The throne is made from 250 kilos of silver and is covered in intricate carvings and symbols. The most striking feature of the throne is the backrest. This is decorated with three life-size silver lions and is topped by a large silver crown. The armrests are adorned with carved figures of the virtues and vices, while the seat is covered in red velvet.

But the most important feature of the Unicorn Throne is the narwhal tusk that runs down the center of the backrest. This tusk is over 2 meters long. It is believed to be the same one that was sold to King Frederick II as a “unicorn horn” over a century earlier. The narwhal tusk is surrounded by silver branches and leaves, with a silver unicorn perched on top of it.

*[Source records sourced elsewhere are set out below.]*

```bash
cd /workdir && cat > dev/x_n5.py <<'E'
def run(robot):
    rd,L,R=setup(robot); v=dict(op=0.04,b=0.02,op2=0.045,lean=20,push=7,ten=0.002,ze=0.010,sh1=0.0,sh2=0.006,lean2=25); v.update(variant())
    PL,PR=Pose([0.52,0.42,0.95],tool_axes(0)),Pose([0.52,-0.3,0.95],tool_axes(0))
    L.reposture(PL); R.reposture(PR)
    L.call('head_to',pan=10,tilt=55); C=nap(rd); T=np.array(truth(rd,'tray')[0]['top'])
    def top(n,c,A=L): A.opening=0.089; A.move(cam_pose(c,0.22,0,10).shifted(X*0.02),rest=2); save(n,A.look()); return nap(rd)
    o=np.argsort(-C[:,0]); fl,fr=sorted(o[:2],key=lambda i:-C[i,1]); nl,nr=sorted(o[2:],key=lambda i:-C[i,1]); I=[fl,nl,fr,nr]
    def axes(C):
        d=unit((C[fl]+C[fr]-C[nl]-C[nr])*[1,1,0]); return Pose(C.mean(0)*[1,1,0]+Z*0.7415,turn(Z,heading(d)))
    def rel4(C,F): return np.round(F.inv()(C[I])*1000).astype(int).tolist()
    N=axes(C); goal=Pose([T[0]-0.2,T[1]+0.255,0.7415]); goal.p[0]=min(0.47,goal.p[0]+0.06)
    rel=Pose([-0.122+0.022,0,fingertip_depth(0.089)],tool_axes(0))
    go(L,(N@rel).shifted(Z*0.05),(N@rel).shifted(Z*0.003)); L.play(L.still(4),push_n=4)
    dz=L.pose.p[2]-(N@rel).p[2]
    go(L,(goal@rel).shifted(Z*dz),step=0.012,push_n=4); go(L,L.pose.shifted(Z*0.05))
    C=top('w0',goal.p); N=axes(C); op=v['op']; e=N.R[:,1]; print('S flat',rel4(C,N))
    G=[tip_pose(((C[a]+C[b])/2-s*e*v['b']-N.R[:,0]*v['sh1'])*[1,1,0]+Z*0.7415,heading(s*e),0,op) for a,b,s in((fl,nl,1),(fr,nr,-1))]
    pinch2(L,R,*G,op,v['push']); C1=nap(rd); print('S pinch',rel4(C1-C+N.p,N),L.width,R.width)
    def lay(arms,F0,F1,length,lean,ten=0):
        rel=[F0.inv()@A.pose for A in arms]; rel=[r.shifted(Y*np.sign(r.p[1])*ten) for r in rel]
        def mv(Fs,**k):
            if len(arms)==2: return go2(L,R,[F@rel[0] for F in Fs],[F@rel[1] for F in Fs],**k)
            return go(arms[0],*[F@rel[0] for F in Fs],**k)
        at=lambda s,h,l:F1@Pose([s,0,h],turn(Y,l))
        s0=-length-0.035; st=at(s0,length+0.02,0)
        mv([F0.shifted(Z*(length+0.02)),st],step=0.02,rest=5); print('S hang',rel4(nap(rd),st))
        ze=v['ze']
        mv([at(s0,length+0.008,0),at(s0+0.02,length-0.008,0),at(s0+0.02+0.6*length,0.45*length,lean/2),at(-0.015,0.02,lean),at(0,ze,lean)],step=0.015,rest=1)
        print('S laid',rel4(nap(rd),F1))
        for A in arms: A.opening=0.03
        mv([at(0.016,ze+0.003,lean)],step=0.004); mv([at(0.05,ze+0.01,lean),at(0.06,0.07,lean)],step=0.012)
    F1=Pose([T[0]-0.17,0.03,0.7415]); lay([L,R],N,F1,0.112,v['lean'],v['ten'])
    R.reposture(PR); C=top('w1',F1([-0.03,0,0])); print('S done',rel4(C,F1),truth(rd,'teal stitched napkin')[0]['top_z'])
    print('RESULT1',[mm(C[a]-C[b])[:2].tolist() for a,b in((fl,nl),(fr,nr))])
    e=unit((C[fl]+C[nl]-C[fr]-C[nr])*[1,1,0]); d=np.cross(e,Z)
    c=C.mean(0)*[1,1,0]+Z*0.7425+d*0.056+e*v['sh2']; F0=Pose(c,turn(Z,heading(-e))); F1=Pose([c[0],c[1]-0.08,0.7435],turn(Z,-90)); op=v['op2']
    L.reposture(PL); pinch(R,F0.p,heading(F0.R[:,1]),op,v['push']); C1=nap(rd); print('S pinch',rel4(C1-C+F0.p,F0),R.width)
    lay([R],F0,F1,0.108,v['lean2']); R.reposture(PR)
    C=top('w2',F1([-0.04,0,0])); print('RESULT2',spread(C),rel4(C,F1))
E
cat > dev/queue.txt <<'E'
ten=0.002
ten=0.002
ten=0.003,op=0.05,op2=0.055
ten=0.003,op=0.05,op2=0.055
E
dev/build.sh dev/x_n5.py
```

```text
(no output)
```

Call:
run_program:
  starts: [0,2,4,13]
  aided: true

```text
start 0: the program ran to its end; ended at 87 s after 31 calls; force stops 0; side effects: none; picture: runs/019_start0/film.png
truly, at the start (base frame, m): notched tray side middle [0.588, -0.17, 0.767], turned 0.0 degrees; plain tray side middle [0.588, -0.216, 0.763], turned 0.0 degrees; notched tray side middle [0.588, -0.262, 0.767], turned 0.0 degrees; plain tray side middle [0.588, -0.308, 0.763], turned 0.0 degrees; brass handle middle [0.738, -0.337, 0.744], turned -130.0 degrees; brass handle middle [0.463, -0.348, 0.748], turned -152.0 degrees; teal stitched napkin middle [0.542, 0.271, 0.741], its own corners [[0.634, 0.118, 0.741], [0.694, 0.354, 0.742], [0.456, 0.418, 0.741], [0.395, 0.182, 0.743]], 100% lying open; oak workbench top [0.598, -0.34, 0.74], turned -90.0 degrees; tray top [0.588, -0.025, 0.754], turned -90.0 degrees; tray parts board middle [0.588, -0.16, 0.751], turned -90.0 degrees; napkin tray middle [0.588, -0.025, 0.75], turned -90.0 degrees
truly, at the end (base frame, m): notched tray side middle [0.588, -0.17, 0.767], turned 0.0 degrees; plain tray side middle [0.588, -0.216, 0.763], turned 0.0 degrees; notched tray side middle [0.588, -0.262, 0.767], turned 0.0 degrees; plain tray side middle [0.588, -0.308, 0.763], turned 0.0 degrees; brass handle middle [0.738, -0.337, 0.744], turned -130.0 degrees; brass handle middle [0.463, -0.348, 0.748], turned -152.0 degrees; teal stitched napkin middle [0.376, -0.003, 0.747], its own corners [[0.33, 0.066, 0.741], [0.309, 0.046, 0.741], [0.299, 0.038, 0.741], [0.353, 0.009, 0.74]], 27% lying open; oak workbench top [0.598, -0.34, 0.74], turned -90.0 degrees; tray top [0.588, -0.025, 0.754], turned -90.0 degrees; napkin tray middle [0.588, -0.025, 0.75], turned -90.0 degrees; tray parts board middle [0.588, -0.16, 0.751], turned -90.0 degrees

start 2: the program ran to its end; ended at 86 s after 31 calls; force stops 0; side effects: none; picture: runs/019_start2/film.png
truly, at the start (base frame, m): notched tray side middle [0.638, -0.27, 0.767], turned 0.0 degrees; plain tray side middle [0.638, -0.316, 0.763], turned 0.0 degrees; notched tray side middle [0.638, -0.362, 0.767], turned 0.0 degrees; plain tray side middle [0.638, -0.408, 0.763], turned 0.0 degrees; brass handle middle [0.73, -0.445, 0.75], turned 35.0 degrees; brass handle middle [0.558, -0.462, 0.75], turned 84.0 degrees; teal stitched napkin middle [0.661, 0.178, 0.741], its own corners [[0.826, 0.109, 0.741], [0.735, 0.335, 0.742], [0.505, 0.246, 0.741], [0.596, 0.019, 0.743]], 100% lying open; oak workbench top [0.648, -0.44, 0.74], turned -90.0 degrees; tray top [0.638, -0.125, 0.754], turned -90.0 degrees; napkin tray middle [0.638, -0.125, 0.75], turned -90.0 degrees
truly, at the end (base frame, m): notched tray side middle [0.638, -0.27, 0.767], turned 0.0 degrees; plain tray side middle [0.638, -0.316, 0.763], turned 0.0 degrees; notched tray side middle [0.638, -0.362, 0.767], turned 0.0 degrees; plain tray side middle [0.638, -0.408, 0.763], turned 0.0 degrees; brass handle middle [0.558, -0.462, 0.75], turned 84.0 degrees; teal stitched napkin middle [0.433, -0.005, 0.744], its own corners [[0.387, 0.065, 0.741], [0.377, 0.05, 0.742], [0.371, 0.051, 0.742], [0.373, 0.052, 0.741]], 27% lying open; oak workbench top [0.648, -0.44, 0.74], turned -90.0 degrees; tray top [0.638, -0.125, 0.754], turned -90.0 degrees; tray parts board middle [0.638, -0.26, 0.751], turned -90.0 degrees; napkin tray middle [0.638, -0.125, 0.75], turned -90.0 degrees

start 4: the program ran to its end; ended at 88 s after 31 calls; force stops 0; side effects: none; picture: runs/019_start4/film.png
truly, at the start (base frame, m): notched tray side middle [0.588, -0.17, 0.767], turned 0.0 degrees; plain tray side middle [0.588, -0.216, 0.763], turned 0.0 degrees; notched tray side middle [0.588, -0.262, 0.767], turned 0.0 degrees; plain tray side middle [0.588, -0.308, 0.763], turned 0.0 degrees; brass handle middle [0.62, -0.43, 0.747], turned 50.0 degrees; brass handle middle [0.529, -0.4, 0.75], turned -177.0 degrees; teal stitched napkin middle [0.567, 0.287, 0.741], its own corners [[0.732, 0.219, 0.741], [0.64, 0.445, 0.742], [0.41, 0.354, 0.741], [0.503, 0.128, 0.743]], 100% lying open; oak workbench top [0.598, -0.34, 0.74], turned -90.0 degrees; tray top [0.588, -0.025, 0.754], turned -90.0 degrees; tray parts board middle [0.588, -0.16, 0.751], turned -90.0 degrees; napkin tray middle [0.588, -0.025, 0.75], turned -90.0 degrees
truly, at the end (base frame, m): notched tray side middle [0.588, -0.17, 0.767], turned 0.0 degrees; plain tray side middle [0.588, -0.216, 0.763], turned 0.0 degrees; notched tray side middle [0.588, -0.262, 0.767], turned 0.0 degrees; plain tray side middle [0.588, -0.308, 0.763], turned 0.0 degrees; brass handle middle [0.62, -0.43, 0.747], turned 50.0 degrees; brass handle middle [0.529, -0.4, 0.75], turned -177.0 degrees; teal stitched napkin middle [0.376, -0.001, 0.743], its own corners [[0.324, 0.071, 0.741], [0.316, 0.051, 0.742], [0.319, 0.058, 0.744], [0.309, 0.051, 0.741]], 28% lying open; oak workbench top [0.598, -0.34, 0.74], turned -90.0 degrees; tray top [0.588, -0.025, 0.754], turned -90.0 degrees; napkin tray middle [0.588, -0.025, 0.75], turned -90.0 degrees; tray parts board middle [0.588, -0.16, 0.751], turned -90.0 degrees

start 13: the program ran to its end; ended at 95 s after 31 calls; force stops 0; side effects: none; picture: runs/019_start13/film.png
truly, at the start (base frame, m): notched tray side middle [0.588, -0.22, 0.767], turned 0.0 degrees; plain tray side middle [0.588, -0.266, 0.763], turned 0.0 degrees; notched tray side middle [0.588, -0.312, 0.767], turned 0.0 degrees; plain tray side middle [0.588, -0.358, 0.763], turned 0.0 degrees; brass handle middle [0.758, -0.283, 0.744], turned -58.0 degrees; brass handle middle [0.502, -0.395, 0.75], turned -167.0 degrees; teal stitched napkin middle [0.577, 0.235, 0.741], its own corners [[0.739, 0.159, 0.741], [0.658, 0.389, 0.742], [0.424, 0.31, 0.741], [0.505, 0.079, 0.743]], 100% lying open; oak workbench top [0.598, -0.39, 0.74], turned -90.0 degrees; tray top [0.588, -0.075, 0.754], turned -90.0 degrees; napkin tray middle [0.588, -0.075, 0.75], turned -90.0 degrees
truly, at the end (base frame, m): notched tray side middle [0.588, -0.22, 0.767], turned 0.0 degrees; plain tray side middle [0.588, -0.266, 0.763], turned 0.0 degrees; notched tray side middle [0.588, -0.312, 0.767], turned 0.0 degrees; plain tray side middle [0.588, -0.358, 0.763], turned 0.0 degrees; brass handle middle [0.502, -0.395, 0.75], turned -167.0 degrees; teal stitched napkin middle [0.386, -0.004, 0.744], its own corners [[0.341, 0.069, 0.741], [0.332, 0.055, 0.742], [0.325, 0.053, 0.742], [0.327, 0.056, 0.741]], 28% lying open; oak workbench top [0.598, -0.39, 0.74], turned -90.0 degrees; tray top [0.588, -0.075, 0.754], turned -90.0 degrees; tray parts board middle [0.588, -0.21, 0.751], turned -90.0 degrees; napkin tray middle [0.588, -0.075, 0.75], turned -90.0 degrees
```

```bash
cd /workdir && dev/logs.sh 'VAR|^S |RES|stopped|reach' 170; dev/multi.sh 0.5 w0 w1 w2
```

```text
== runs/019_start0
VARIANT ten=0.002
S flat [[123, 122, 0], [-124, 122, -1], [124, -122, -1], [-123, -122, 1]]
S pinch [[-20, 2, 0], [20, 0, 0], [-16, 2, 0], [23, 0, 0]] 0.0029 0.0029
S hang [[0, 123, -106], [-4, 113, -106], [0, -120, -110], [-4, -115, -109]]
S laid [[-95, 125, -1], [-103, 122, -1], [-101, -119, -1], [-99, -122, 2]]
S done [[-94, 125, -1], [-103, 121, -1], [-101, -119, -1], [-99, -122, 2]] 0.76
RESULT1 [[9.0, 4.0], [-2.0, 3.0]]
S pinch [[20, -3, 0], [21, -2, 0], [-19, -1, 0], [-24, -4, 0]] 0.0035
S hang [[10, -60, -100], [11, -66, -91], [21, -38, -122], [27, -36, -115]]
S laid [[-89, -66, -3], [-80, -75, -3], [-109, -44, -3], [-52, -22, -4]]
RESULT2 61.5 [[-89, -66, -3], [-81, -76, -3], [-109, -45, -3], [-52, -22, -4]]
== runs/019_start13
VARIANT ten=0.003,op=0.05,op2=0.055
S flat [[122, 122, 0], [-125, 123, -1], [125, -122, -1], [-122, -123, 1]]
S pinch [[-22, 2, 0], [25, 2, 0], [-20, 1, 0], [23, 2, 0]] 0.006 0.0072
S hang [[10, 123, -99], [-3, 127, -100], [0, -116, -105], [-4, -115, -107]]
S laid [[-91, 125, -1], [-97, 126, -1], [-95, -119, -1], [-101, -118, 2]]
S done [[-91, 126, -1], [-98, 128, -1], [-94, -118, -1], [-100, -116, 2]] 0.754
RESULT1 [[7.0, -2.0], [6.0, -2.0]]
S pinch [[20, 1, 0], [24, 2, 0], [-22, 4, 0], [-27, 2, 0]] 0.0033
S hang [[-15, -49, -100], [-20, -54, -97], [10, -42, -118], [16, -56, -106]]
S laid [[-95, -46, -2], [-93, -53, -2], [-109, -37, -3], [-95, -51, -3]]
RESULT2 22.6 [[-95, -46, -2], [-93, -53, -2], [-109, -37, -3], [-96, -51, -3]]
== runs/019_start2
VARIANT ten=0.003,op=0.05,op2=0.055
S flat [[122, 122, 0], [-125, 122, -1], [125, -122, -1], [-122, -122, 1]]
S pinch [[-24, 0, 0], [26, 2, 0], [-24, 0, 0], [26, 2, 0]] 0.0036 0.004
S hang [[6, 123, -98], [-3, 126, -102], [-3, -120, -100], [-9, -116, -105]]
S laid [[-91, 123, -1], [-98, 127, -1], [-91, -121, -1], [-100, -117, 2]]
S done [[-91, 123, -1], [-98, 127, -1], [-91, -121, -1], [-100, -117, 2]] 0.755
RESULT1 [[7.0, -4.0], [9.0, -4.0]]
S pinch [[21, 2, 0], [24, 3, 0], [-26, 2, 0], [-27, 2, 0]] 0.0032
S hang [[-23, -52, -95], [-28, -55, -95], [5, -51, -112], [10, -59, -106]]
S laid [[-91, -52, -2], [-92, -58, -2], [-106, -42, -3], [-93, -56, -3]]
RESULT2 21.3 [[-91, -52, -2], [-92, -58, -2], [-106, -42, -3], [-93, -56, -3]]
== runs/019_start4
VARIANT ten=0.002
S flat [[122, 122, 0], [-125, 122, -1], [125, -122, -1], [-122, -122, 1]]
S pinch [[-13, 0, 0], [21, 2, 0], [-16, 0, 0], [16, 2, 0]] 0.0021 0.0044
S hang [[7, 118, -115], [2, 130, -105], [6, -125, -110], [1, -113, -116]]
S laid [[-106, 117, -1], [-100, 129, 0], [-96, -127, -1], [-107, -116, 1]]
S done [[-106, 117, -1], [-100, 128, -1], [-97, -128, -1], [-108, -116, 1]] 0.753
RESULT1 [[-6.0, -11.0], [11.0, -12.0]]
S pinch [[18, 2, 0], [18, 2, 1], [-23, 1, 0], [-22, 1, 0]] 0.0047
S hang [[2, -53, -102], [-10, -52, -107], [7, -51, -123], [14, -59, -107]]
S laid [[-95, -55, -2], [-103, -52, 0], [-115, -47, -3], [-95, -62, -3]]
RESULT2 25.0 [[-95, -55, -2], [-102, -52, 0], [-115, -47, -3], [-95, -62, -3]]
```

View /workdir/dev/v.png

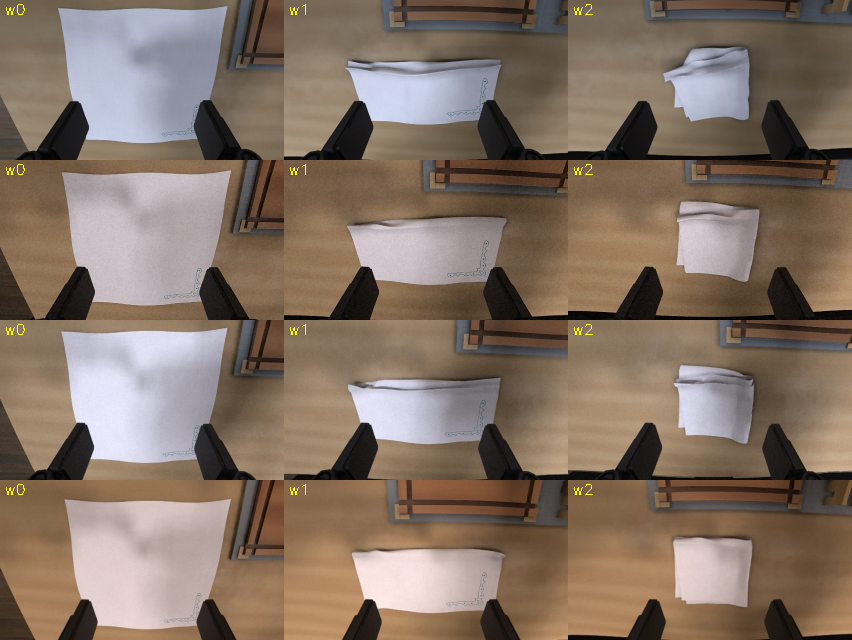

The Unicorn Throne was used for the coronation of King Christian V in 1671. It was last used for a coronation in 1840, during the coronation of King Christian VIII of Denmark.

The Unicorn Throne has also become an important symbol of Danish royal power and prestige. And today, it’s recognized as one of the most impressive pieces of furniture in Europe.

The Unicorn Throne is on display at Rosenborg Castle in Copenhagen, Denmark.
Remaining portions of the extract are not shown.